Saturday, December 21, 2024

WEF King to appoint the WEF Prime Minister

Date:

The illusion of democracy can’t even be maintained anymore.

24-OCT-2022: There was an illusion of democracy in the UK but that veil has now been lifted. Even the illusion can no longer be maintained. We knew that the left wing and right wing were part of the same bird but now the bird has been revealed. Obviously not enough people even care about the illusion of democracy any more, so that can now be disposed with.

Last month, King Charles III took over the reigns when Queen Elizabeth II died. As most people know, Charles has close connections with the World Economic Forum and launched their ‘Great Reset’ early on in the pandemic, ‘a golden opportunity to seize something good from this crisis’, he said. In almost threatening language, he said, “unless we take the action necessary and build in a greener and more inclusive and sustainable way, then we will have more and more pandemics”.

But apparently having a WEF King wasn’t enough. It was clear that the globalists wanted a WEF Prime Minister as well. The UK had obviously not been following the correct path, maybe due to Brexit, maybe due to removing Covid restrictions early, who knows.

Boris Johnson had been removed and now was the perfect chance to get a true Internationalist in place. In Elite circles, Rishi Sunak was going to walk into power, how could he ever lose to Liz Truss. However, the grass-roots Conservative members had other ideas. With the majority of them being Brexit and Boris fans, they did not want Rishi leading them. 57% of them voted for Liz’s free-market ‘Trussonomics’, many complaining that Rishi, as Chancellor, had got us into the mess we are in in the first place. 
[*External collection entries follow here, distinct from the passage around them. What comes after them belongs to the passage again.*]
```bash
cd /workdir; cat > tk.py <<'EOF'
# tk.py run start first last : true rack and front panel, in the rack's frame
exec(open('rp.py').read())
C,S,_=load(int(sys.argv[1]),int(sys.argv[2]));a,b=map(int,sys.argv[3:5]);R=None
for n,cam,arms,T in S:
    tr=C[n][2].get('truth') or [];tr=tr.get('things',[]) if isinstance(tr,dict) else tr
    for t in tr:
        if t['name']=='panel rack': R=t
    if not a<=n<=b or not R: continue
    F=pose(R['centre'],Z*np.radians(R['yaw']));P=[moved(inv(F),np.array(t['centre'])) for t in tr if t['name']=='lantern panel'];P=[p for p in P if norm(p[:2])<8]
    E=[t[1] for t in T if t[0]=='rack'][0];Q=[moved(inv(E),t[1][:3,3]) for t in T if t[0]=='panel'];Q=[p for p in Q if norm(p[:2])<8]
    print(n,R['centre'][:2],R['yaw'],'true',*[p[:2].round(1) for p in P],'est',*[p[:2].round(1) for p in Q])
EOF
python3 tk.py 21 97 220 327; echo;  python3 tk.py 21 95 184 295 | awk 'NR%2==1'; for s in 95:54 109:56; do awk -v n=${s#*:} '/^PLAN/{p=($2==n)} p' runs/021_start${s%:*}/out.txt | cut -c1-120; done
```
We all know how that turned out. The markets quickly turned on Liz, forcing her to sack her appointed Chancellor. Globalist, Jeremy Hunt, was placed into No.11 Downing Street (the Chancellor’s residence) where he quickly reversed almost all of Liz’s policies and manifesto pledges. In doing so, he undermined her power and there was no way she could stay. 44 days into the job and she was gone.

The markets rejoiced, they could now get their man into No.10. The Pound rose in price and gilt yields dropped, indicating the markets approval. But suddenly a spanner fell into the works. Boris Johnson was going to make a swift comeback and it looked like he was favourite. Bond yields jumped in disgust on the news.

Boris had enough MPs backing him, including a proposer and a seconder and if the vote went to the Conservative members, which it was meant to, he would clearly win. Boris flew back to the UK, from his Caribbean holiday, to begin his revival campaign.

But someone whispered into Boris’ ear and yesterday he announced that he had changed his mind and was no longer going to run for leader. In comical timing, his announcement was released just as the papers were publishing articles from his allies saying how he was definitely going to win and make a great leader.

Boris, for the first time in his career pulled out early (pun intended) and in the national interest.

Markets applauded, gilt yields dropped and the Pound rose.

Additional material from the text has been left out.